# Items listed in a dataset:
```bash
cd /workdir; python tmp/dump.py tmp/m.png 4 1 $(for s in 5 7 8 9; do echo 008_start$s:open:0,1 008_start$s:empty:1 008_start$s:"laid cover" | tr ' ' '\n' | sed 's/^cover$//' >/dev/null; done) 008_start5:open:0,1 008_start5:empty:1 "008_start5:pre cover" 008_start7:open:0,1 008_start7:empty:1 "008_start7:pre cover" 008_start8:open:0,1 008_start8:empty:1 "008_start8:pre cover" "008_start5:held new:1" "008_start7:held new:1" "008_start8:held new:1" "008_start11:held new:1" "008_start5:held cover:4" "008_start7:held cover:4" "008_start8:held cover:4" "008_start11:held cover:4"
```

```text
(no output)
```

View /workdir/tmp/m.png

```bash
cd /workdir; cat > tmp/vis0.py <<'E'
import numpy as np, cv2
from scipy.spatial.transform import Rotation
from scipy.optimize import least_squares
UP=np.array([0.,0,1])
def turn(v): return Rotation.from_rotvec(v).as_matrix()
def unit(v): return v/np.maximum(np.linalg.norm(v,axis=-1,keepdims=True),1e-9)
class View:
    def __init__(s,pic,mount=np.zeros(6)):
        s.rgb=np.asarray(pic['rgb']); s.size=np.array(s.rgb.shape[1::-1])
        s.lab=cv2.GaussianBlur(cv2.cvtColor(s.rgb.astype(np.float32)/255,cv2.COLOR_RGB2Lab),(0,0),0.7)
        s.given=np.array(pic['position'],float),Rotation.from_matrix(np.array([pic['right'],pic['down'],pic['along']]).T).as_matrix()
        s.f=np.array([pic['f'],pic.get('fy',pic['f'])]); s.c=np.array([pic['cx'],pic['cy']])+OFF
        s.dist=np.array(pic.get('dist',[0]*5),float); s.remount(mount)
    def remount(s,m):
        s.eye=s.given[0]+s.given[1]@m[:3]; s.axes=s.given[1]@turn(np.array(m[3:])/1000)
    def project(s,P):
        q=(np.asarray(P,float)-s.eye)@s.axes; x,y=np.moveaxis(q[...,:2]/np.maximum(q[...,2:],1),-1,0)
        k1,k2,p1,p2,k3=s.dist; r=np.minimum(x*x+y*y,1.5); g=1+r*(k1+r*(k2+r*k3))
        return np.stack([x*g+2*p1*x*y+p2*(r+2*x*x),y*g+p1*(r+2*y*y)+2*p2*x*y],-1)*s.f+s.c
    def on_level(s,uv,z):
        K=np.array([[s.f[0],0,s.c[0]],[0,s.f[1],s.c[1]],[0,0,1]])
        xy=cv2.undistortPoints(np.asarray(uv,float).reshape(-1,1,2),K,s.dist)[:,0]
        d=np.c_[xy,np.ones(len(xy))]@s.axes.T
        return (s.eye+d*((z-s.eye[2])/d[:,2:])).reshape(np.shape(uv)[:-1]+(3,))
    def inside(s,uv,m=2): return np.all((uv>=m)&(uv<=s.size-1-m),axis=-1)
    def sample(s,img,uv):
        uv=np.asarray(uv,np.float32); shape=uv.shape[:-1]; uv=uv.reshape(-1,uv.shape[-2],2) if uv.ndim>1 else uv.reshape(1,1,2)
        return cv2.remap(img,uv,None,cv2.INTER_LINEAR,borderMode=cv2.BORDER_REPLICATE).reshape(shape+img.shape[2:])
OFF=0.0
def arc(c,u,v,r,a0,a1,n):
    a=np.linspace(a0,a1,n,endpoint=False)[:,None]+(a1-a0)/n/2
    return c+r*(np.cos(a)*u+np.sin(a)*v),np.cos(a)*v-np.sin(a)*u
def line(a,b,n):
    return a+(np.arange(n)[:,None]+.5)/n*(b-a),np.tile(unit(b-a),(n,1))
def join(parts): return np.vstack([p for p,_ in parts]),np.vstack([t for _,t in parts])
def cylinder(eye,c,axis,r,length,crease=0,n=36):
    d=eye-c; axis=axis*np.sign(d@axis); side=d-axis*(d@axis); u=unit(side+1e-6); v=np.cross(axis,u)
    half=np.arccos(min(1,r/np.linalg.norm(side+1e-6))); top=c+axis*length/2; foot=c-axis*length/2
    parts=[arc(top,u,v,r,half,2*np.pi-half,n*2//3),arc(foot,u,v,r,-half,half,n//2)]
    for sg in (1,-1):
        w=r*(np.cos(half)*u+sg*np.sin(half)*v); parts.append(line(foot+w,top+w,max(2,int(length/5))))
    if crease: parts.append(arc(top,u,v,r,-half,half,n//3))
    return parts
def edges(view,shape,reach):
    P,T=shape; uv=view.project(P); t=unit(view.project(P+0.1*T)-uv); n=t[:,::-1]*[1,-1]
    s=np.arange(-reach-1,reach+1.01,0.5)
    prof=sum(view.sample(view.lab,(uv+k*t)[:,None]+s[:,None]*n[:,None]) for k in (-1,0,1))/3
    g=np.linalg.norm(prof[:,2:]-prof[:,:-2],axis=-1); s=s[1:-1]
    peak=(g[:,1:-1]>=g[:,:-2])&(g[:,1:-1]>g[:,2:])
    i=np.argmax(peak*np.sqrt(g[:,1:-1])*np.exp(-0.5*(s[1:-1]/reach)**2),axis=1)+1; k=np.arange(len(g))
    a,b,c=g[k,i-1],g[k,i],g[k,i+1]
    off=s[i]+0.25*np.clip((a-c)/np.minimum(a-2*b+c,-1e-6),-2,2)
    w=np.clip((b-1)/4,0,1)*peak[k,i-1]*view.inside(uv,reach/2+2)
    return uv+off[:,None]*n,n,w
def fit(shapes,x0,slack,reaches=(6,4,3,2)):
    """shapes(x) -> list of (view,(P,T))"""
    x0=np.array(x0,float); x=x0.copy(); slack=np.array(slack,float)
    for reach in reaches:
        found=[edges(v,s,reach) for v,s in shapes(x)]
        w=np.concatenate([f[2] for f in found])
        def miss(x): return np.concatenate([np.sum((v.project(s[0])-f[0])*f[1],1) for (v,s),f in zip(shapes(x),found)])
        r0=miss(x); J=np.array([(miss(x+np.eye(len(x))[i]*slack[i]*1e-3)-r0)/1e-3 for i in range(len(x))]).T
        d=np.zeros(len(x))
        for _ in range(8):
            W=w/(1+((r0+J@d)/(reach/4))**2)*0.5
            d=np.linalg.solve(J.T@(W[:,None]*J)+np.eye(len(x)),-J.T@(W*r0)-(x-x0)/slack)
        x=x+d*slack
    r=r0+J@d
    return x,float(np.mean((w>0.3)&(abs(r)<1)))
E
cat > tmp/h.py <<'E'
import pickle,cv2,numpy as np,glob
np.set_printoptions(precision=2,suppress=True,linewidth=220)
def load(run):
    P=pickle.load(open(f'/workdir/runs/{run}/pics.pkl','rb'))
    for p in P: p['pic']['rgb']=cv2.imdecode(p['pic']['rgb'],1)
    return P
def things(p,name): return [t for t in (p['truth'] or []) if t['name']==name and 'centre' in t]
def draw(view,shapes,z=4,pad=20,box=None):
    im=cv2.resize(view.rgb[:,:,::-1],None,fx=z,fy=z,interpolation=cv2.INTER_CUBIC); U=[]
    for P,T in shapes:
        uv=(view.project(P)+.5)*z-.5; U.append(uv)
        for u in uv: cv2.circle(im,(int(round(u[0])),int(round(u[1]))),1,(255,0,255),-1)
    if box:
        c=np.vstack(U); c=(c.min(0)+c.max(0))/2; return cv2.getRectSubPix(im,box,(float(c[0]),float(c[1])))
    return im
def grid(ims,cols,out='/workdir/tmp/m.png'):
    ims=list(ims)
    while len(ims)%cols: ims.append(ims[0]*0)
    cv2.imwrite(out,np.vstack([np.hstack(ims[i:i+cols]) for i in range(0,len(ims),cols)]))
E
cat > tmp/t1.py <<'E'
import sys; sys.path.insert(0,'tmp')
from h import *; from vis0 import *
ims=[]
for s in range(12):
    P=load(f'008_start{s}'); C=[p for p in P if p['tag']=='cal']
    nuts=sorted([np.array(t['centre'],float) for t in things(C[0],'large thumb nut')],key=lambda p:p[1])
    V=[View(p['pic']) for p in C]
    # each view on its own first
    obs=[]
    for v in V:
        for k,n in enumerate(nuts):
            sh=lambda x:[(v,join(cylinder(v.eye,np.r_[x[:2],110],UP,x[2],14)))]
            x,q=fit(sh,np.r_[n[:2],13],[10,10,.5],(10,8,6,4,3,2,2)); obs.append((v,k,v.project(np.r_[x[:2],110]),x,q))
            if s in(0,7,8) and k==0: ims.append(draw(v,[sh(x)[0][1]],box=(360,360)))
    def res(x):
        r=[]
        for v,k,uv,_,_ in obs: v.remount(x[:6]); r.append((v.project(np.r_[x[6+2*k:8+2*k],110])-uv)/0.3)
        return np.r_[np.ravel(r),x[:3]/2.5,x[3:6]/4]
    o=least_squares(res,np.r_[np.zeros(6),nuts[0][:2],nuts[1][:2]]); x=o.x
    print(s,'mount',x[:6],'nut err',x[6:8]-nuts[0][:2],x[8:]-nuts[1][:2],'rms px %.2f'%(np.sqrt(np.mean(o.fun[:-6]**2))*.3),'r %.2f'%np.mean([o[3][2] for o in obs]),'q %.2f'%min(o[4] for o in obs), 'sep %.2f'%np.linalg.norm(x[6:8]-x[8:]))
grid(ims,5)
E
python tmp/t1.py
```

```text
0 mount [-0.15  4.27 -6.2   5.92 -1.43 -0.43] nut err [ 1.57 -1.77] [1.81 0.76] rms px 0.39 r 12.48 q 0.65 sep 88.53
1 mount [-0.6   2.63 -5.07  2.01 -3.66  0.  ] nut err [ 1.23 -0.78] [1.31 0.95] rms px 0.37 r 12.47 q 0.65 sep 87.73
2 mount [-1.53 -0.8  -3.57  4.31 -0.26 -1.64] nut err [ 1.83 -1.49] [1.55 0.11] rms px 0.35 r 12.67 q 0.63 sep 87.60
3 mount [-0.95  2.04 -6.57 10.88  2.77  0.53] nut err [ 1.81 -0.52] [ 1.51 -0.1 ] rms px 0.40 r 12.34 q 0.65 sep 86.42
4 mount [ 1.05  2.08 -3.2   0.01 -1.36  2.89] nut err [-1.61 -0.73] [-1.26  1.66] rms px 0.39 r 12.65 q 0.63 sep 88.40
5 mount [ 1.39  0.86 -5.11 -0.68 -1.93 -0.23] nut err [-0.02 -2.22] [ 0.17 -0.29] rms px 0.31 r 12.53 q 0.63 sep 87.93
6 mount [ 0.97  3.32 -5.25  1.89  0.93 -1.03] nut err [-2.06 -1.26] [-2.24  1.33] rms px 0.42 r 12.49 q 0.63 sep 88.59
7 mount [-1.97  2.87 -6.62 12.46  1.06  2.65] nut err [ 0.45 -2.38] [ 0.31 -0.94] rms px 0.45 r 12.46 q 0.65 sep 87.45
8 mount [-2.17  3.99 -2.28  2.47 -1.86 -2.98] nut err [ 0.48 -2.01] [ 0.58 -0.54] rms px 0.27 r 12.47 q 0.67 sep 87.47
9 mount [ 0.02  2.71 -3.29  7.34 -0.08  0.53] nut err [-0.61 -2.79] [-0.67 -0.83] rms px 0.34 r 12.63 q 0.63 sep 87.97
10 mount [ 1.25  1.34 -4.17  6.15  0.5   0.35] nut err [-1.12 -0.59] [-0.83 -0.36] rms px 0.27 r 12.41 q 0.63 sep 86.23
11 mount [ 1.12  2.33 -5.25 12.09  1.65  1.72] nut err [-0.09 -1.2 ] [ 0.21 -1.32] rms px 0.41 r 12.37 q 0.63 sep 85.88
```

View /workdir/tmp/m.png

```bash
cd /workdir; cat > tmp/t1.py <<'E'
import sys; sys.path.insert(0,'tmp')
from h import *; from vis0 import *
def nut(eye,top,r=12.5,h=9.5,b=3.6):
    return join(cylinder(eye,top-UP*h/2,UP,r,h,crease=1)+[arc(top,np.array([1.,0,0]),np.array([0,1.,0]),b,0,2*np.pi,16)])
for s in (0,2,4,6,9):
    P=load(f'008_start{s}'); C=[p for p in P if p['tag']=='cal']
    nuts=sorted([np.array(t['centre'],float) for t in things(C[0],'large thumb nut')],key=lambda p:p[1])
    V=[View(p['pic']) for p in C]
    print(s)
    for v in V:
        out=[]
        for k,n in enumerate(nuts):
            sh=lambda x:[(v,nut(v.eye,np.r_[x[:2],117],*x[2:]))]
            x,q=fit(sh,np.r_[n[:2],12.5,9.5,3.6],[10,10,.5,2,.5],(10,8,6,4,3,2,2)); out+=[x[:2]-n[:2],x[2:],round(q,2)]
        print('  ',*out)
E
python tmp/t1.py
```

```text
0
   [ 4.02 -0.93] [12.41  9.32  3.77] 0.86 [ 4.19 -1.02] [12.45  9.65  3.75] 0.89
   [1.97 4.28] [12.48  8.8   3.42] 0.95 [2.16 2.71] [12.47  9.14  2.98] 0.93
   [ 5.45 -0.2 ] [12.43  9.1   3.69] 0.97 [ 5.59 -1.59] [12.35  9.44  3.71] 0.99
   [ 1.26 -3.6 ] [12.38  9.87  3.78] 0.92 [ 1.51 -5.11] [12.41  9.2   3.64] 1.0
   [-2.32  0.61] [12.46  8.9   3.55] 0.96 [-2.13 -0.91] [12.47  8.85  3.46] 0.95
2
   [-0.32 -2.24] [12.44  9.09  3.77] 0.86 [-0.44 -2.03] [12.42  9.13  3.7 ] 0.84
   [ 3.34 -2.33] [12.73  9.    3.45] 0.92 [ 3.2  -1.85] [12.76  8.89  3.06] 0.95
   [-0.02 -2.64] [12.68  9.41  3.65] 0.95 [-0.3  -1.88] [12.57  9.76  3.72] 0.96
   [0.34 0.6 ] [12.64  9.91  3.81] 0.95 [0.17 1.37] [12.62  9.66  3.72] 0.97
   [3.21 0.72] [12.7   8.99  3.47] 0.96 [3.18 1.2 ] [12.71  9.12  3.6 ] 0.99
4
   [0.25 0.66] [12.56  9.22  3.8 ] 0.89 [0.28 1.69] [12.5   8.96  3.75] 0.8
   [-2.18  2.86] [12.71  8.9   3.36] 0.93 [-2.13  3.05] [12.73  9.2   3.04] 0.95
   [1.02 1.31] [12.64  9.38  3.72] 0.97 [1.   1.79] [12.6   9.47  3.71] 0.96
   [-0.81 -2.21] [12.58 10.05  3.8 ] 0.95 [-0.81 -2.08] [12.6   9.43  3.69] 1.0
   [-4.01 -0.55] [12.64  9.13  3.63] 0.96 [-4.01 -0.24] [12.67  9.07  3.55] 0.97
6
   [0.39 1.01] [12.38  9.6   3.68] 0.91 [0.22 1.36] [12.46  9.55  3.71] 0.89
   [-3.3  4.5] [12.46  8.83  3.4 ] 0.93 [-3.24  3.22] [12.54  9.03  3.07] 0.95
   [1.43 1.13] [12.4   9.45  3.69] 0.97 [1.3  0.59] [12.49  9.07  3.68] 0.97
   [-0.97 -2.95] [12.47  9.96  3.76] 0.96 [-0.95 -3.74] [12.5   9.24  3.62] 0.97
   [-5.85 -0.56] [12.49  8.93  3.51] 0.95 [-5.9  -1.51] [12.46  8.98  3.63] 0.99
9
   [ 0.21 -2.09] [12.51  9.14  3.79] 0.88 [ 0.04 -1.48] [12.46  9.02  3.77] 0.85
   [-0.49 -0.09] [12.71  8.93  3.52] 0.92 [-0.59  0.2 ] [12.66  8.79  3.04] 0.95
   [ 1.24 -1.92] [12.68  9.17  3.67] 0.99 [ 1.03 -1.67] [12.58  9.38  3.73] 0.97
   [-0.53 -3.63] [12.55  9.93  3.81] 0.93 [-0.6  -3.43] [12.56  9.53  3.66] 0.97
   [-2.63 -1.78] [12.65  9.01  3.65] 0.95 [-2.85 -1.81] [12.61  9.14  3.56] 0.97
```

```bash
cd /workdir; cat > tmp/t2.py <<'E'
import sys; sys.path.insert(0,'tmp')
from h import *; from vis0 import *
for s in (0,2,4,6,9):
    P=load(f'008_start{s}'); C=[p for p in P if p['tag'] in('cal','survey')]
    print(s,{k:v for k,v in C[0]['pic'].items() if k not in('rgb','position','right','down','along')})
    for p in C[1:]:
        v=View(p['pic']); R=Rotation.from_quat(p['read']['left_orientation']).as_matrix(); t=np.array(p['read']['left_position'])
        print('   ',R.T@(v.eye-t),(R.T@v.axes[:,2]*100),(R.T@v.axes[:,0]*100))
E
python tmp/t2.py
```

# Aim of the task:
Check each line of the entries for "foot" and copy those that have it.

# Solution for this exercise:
    half=np.arccos(min(1,r/np.linalg.norm(side+1e-6))); top=c+axis*length/2; foot=c-axis*length/2
    parts=[arc(top,u,v,r,half,2*np.pi-half,n*2//3),arc(foot,u,v,r,-half,half,n//2)]
        w=r*(np.cos(half)*u+sg*np.sin(half)*v); parts.append(line(foot+w,top+w,max(2,int(length/5))))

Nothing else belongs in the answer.